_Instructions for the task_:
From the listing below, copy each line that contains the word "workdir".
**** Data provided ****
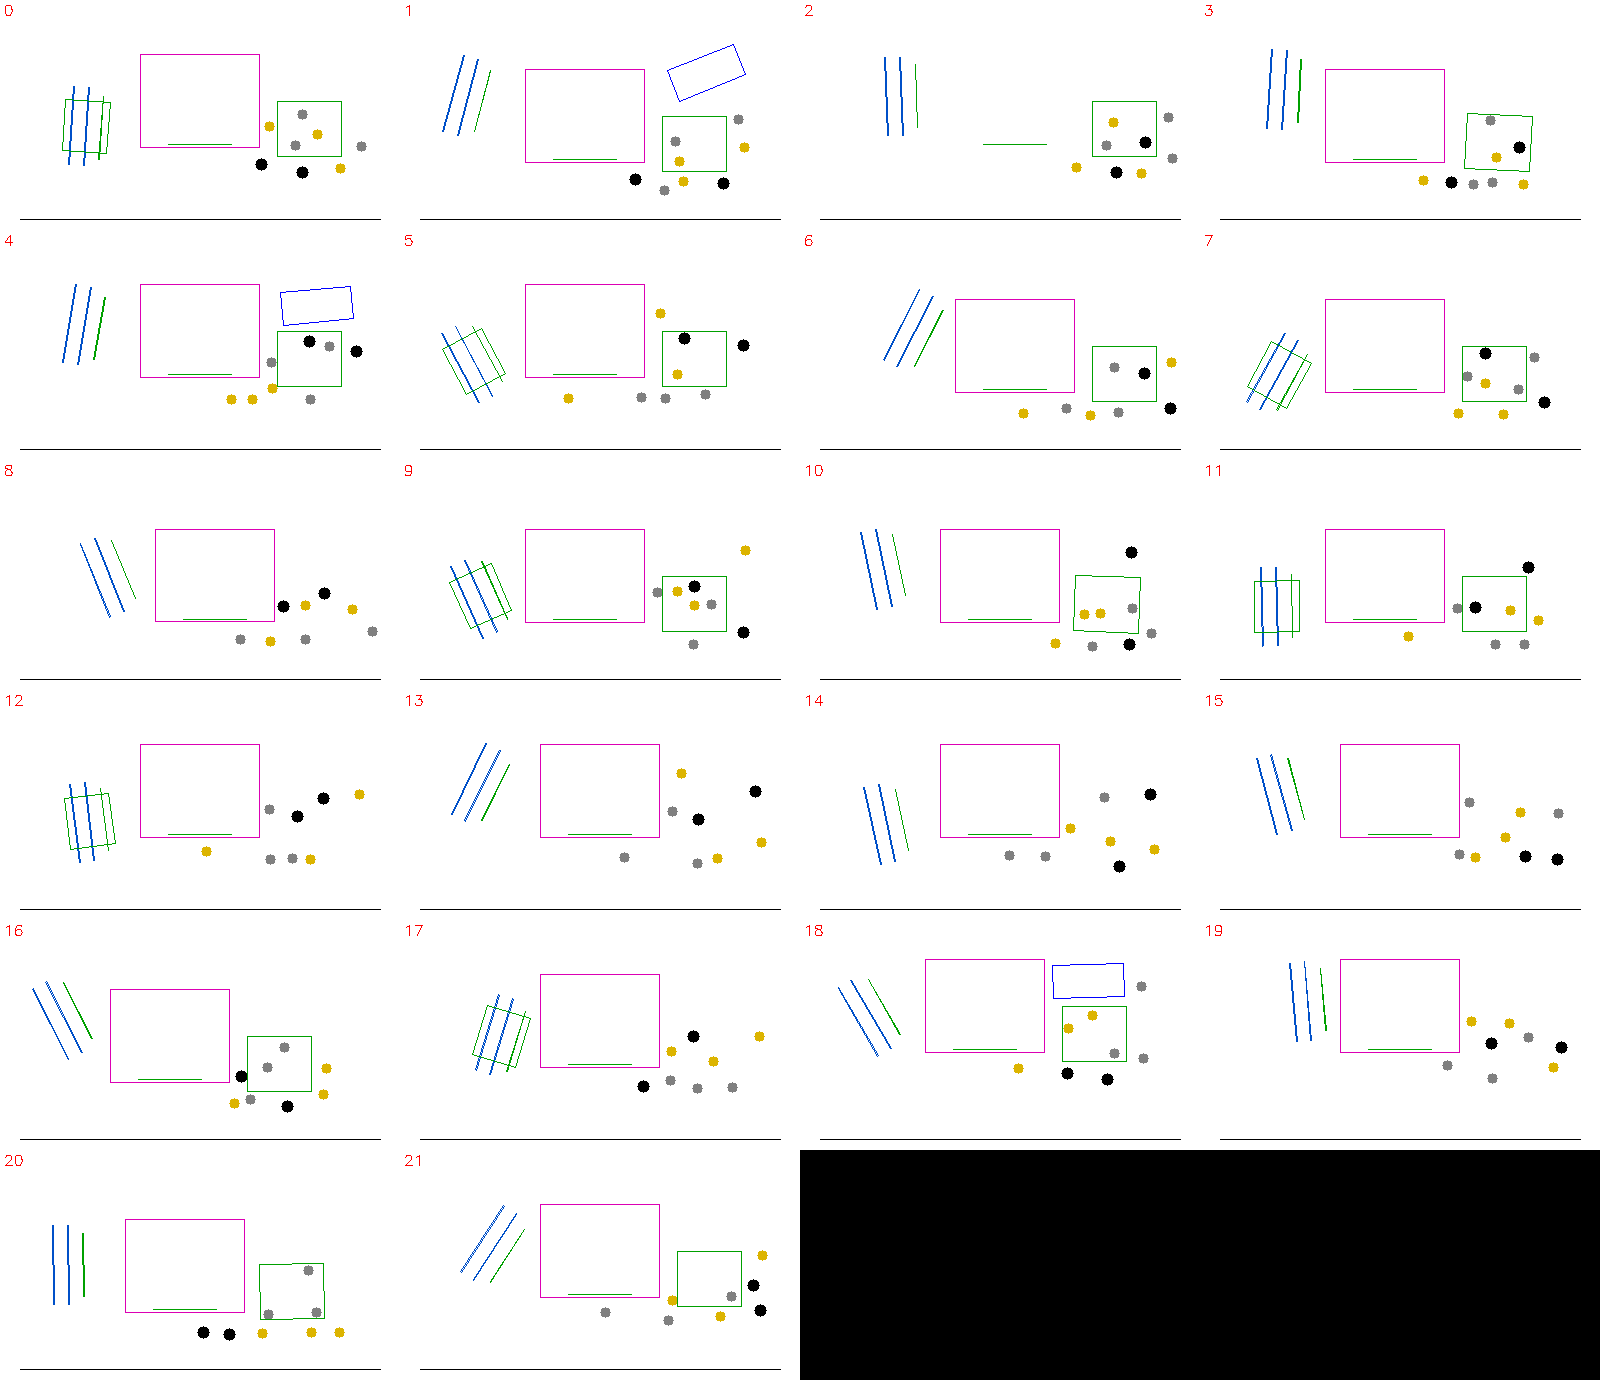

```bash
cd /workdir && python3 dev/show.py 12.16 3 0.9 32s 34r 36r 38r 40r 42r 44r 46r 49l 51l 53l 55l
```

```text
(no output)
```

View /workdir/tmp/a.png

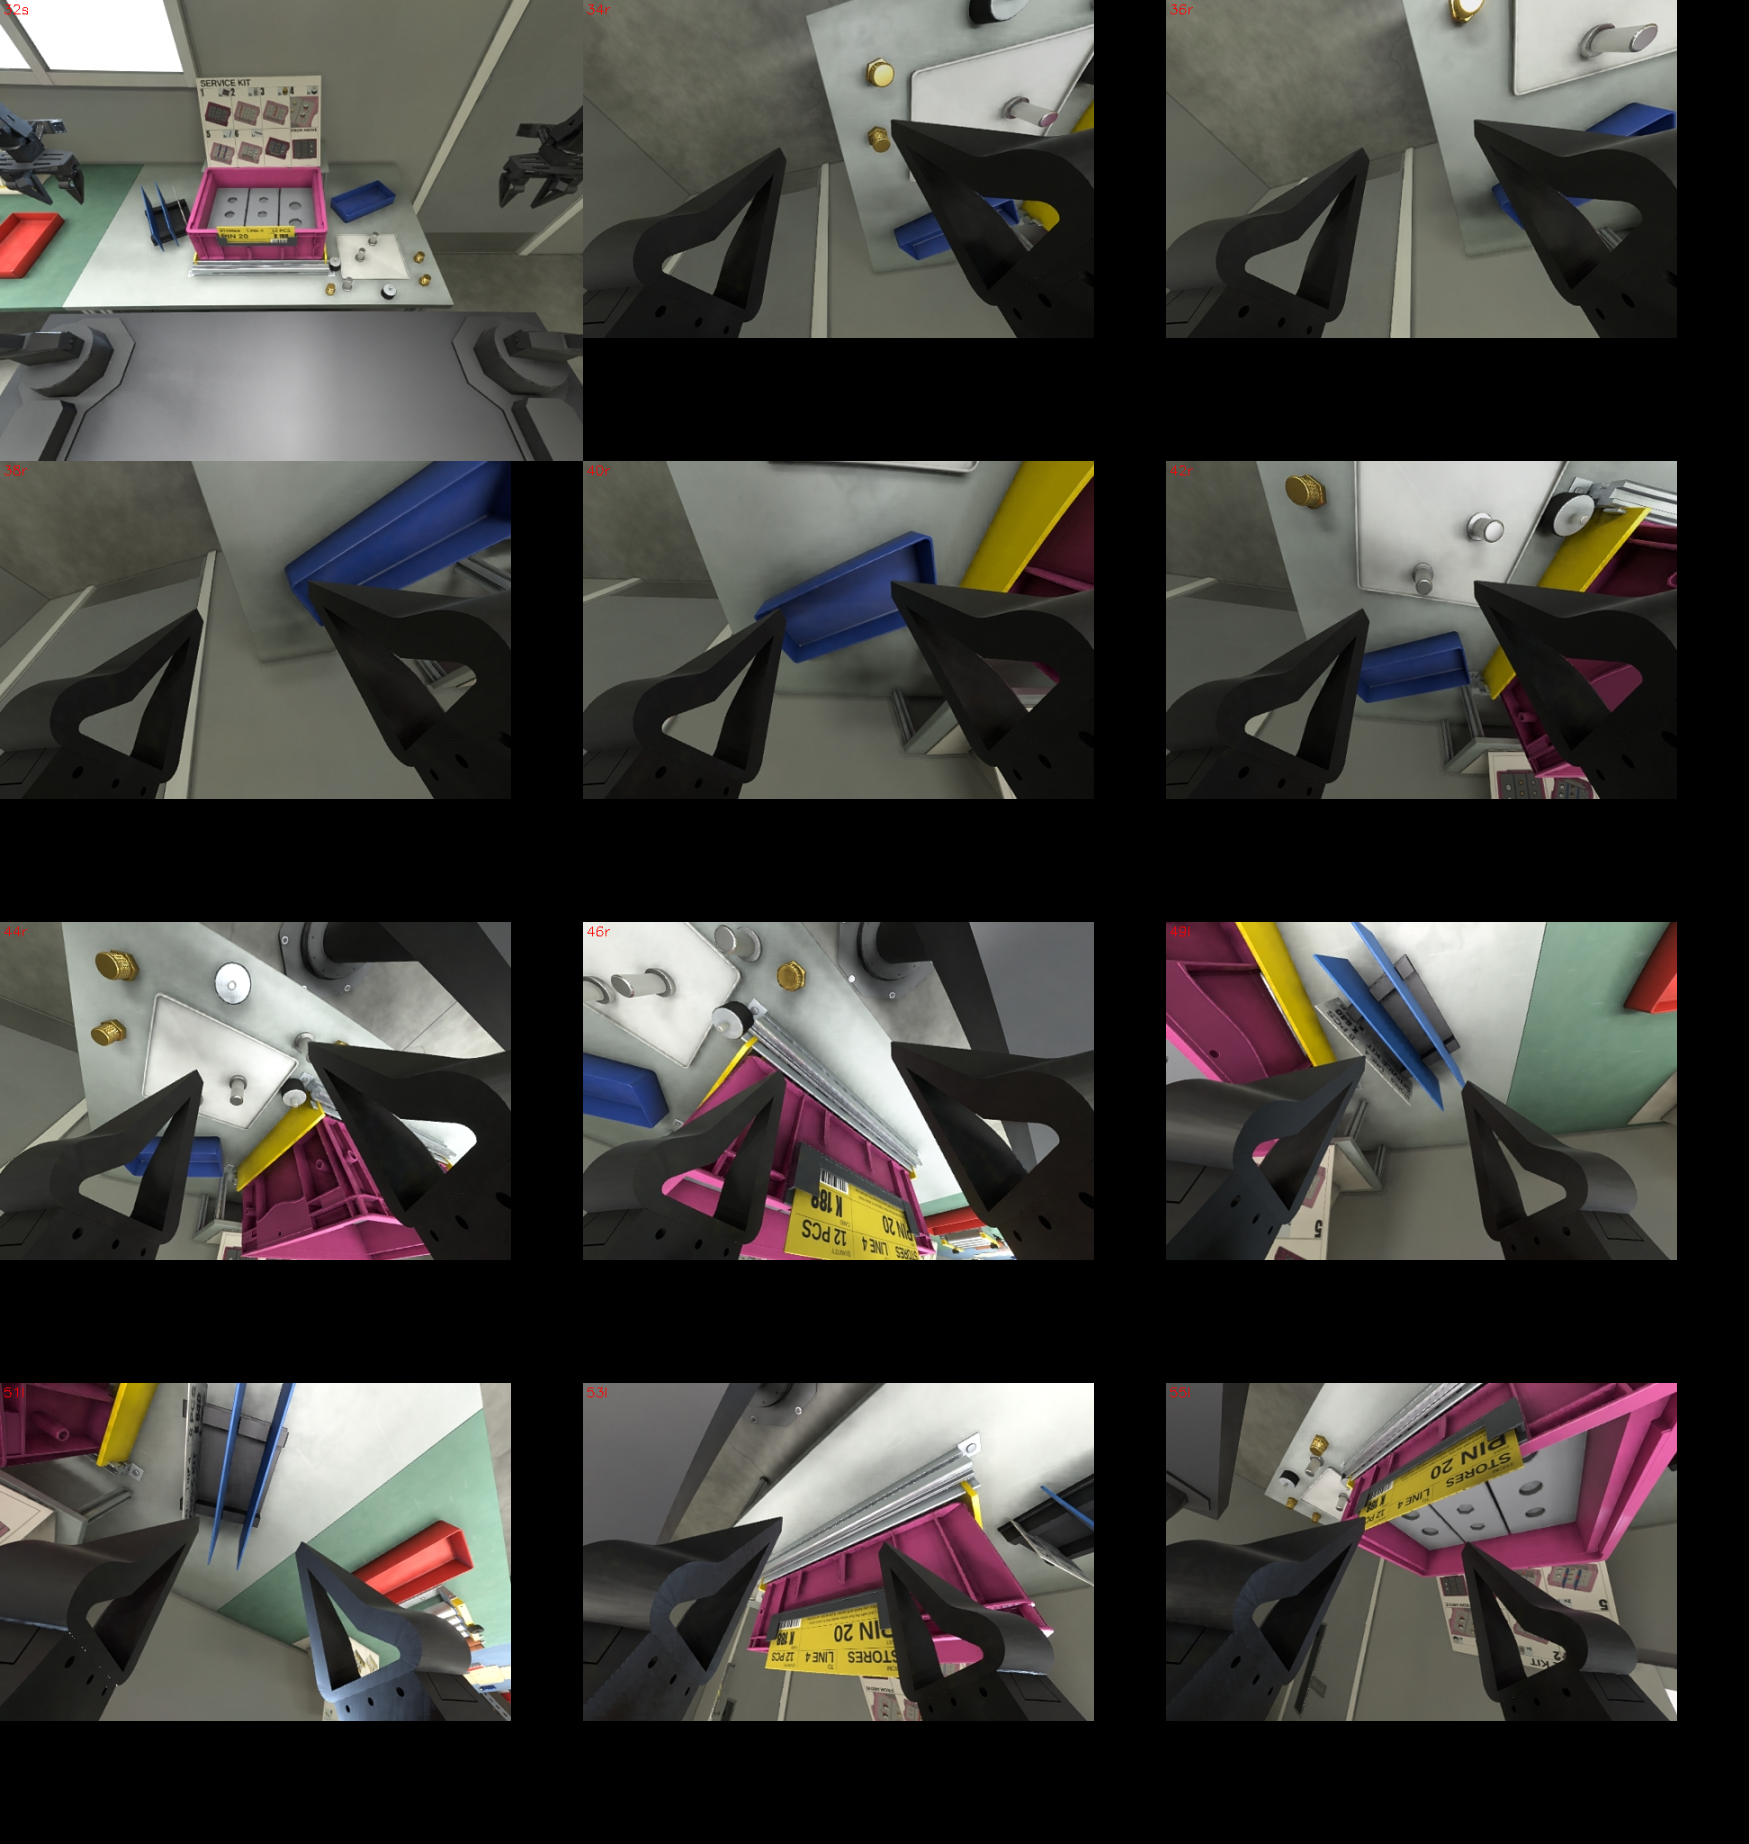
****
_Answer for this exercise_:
cd /workdir && python3 dev/show.py 12.16 3 0.9 32s 34r 36r 38r 40r 42r 44r 46r 49l 51l 53l 55l
View /workdir/tmp/a.png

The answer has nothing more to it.